Doit-on penser, comme Vincent Malaussa dans Le Nouvel Observateur, que Hunger Games 2, L’embrasement est « strictement
interdit aux plus de 12 ans » ?
Je n’ai lu ce commentaire qu’après être allé à la
projection. Bien sûr, j’aurais dû relever les indices, dans la file d’attente.
La taille moyenne des personnes qui m’entouraient. Le son de voix encore
mal assurées, qui s’engagent dangereusement sur la corniche de la maturité mais
qui risquent la sortie de route à tout moment.
Ce n’est qu’une fois dans la salle de cinéma que la réalité
me heurta de plein fouet. Il n’y avait que des jeunes autour de moi. Enfin, des
très jeunes (« putain, c’est vrai, j’ai déjà 33 ans ! »). Je balayai
anxieusement du regard les lieux pour évaluer la gravité de la situation. Il
n’y avait que deux personnes plus âgées que moi, mais alors franchement plus
âgées : la cinquantaine. C’est déjà ça, mais était-ce pour me rassurer ?

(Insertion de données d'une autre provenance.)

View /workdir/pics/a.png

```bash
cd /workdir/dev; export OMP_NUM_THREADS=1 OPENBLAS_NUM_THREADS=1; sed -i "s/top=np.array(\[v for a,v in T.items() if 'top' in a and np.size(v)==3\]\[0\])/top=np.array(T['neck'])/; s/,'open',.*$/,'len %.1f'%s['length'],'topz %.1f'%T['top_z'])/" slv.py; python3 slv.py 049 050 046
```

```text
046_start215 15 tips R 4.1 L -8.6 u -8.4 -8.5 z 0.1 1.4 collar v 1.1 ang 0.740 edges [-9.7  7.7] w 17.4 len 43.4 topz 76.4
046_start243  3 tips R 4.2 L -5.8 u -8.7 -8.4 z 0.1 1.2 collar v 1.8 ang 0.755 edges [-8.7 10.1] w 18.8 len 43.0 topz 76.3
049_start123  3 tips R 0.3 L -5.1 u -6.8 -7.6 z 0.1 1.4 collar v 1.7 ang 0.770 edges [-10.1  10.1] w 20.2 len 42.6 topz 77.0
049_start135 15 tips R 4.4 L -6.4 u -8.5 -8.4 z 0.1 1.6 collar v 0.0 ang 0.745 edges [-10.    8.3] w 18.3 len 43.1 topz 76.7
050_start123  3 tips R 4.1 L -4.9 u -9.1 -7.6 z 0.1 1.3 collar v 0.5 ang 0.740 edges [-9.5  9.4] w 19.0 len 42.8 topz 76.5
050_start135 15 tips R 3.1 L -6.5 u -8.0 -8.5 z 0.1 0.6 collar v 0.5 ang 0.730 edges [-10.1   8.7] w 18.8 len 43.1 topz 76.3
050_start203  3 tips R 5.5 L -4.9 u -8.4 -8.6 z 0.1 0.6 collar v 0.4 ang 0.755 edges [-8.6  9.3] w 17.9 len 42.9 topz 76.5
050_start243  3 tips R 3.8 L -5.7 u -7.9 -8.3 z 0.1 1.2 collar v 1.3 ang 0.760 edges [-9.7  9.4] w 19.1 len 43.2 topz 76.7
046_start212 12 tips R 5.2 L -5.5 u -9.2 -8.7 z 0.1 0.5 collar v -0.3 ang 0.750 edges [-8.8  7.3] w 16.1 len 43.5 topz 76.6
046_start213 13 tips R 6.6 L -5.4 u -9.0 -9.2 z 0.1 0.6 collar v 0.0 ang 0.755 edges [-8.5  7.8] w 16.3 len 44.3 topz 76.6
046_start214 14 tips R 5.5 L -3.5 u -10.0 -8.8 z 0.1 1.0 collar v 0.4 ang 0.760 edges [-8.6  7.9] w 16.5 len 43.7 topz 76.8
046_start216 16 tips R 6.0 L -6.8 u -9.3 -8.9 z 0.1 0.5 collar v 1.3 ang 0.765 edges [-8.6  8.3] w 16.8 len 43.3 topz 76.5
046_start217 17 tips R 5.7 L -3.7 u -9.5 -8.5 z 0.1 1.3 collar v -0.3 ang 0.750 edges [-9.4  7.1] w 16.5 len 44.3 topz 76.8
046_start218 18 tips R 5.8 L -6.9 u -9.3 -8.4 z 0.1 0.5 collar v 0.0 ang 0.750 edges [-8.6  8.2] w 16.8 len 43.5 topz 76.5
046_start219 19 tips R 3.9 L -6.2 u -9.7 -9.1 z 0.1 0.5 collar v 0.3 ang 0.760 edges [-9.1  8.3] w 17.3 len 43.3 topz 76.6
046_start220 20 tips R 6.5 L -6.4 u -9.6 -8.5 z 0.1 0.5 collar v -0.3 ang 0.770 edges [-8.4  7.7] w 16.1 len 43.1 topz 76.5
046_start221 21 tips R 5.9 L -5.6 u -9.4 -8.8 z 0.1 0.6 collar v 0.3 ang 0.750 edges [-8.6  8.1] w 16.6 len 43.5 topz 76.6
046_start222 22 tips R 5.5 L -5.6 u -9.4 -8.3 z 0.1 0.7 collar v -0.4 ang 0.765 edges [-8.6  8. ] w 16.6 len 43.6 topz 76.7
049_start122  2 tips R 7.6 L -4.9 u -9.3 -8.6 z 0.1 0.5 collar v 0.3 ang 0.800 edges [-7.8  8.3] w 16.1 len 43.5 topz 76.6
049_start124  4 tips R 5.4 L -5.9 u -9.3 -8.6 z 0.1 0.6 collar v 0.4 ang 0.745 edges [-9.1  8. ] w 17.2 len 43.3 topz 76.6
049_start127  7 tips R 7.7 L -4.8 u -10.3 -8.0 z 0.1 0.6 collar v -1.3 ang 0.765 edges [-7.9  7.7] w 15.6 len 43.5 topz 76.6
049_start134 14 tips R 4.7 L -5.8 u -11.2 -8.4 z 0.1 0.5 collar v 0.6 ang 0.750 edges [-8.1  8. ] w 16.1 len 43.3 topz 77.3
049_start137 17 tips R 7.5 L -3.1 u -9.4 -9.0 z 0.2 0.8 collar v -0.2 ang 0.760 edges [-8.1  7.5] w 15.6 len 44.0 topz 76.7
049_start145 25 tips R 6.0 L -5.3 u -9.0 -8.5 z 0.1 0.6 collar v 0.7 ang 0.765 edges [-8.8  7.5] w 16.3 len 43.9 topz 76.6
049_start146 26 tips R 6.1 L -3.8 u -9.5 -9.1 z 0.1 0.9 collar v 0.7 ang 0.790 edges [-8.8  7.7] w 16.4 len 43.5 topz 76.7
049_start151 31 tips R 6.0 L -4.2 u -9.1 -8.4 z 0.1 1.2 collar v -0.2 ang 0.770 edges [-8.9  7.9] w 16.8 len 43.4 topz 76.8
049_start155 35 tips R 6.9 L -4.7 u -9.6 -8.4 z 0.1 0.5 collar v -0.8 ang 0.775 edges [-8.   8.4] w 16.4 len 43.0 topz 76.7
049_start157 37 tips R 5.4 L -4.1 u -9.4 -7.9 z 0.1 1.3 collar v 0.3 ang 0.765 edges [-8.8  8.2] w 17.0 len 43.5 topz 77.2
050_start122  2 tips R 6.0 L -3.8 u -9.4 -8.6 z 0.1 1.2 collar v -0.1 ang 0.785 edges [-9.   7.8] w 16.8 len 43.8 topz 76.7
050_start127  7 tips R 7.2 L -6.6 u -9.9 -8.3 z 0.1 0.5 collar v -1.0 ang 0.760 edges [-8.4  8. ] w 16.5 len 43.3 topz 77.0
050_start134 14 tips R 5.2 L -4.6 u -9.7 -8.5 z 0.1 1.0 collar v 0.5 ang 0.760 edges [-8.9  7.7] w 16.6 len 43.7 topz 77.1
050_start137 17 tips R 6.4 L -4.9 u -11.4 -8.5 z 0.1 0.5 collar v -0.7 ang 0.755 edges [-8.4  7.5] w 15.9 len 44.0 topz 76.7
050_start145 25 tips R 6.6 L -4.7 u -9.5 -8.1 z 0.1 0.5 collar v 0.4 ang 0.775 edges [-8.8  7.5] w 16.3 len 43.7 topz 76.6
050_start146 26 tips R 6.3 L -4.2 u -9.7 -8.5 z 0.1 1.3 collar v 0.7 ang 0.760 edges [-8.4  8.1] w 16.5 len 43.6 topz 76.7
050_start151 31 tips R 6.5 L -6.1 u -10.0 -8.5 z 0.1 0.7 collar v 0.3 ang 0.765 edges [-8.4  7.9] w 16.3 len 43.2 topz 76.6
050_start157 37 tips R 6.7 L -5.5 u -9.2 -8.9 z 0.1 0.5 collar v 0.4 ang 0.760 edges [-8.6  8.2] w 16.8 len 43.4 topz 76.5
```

Il s’agissait à tous les coups de parents qui encadraient la sortie de leur
fille avec un garçon aux pensées impures. La fille avait d’ailleurs dû s’asseoir
deux rangs plus loin, histoire d’être tranquille un minimum.
La drague, pour moi, ce serait pour une prochaine fois. Pas
grave, j’allais me concentrer sur le film.
Les images défilaient mais le spectacle était aussi dans la
salle. L’apparition du personnage masculin principal suscita des commentaires
avides (« il est de plus en plus beau »). La scène d’un baiser
passionné (isolée dans une succession de courses-poursuites) diffusa une onde
de soupirs chez mes voisines ; je percevais la tension envieuse de mes
voisins. La fin abrupte du film laissa un groupe pantois (« j’y crois
pas »).
Mais que penser du film en lui-même ? Qu’il était « uniquement
réservé aux initiés », « d’une laideur digne de la pub Shalimar »,
« obscène » en plus de « débile » ? Ou pencher du côtéde Cécile Mury et de Télérama (oui, Télérama !), qui avait vu un « trépidant
film d’aventures » mêlé d’une « fable politique habile [et] plutôt
sombre pour un divertissement grand public » ?
On ne peut certes pas prétendre que l’esthétique du film soit
du meilleur goût ; l’outrance est surtout visible dans les scènes qui se
déroulent à Panem, la capitale de la dictature au pouvoir. On peut la trouver justifiée
tant elle participe de la vulgarité des lieux ; on peut également trouver que
la chose est caricaturale puisqu’elle s’oppose en tous points au dénuement des
zones les plus pauvres. C’est d’ailleurs ce dernier aspect qui l’emporte :
le livre était dense et constituait, en un sens, l’acmé de la trilogie. Il jouait
à plein son rôle de pivot dans la narration globale, entre un premier tome
emprunt de découverte adolescente du monde et un troisième épisode fouillis et guerrier.
Le film n’a pas le temps d’aller dans le détail. On ne
perçoit qu’à la marge les émotions de Katniss et son choix de concourir à
nouveau dans le tournoi lui est trop précipité pour être fidèle au personnage du
roman. C’est ainsi que toute la première partie déçoit et qu’elle ne fait qu’annoncer
le film d’action, les dernières quarante minutes, très réussies pour le coup.
Payer pour voir ce film au cinéma est peut-être excessif. Mais pour moi, il s'accompagnait d'un spectacle dans la salle. Deux pour le prix d'un, j'ai fait une affaire.